Understanding growth and development over ontogeny, and the effects of stressors on life history, requires bioenergetic analysis, for example using models based on dynamic energy budget theory. Such analyses require precise and accurate determination of the animal's biomass or biovolume over time. Automated imaging offers great advantages by allowing size measurements at a high temporal resolution and the possibility to follow individual animals, thus providing detailed growth trajectories as well as handles on inter-individual variation in growth.

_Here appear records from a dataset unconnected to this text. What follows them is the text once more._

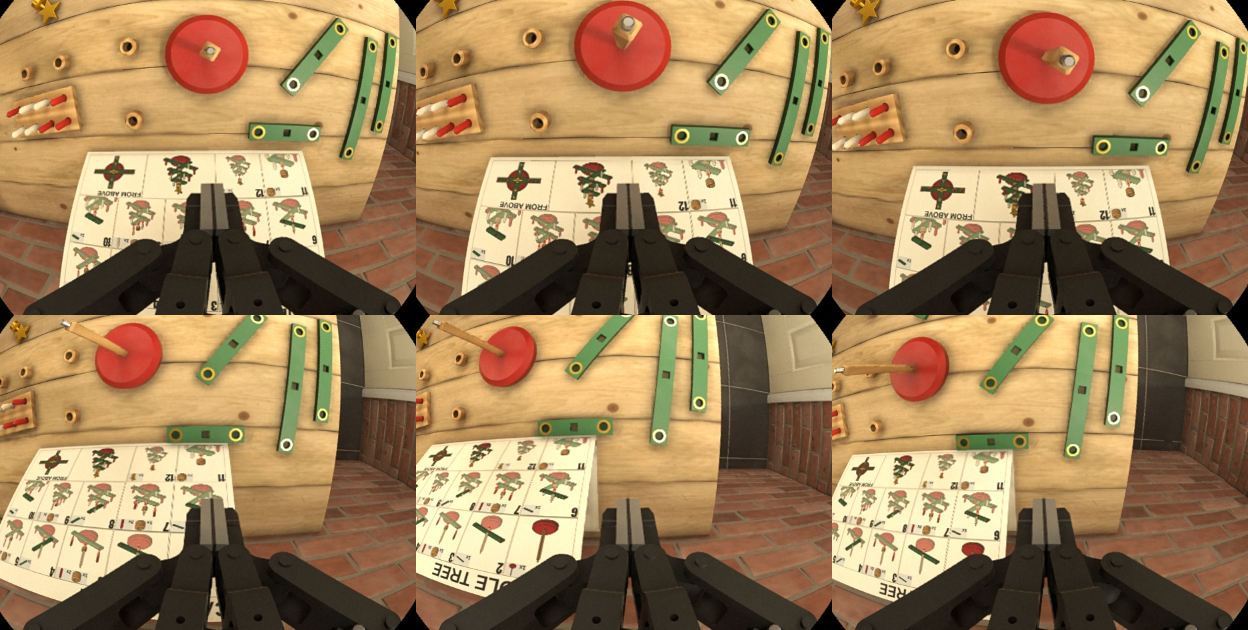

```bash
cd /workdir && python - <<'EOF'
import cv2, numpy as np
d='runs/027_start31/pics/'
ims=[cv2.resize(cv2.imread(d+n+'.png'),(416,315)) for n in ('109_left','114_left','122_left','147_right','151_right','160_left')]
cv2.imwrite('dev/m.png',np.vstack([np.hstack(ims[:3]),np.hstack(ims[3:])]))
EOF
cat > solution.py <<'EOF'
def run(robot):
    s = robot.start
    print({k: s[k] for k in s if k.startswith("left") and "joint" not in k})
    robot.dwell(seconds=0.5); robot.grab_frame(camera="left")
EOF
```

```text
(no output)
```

Here we report on a re-analysis of images from a life-cycle experiment with the coastal harpacticoid copepod Tigriopus brevicornis. Biovolume was estimated by approximating the organism's shape by a generalised ellipsoid. This analysis confirmed, rather unsurprisingly, that the moult from the last naupliar to the first copepodite stage is accompanied by a major change in shape. However, within the naupliar and copepodite stages, more gradual elongation was observed. These changes in shape imply that total body length is a poor proxy for body size throughout the developmental stages, and is therefore not suitable for bioenergetic analysis. Volumetric length (cubic root of estimated body volume) is far more appropriate. Interestingly, growth ceases for some 1.5 days around the moult to the first copepodite stage. Such a growth stop was not observed in earlier studies of several other copepod species. Furthermore, the growth rate of the copepodites exceeded that of the nauplii. These complexities in the life history of T. brevicornis pose challenges for bioenergetic analysis that will require determination of additional traits (e.g., feeding and respiration rates) to unravel.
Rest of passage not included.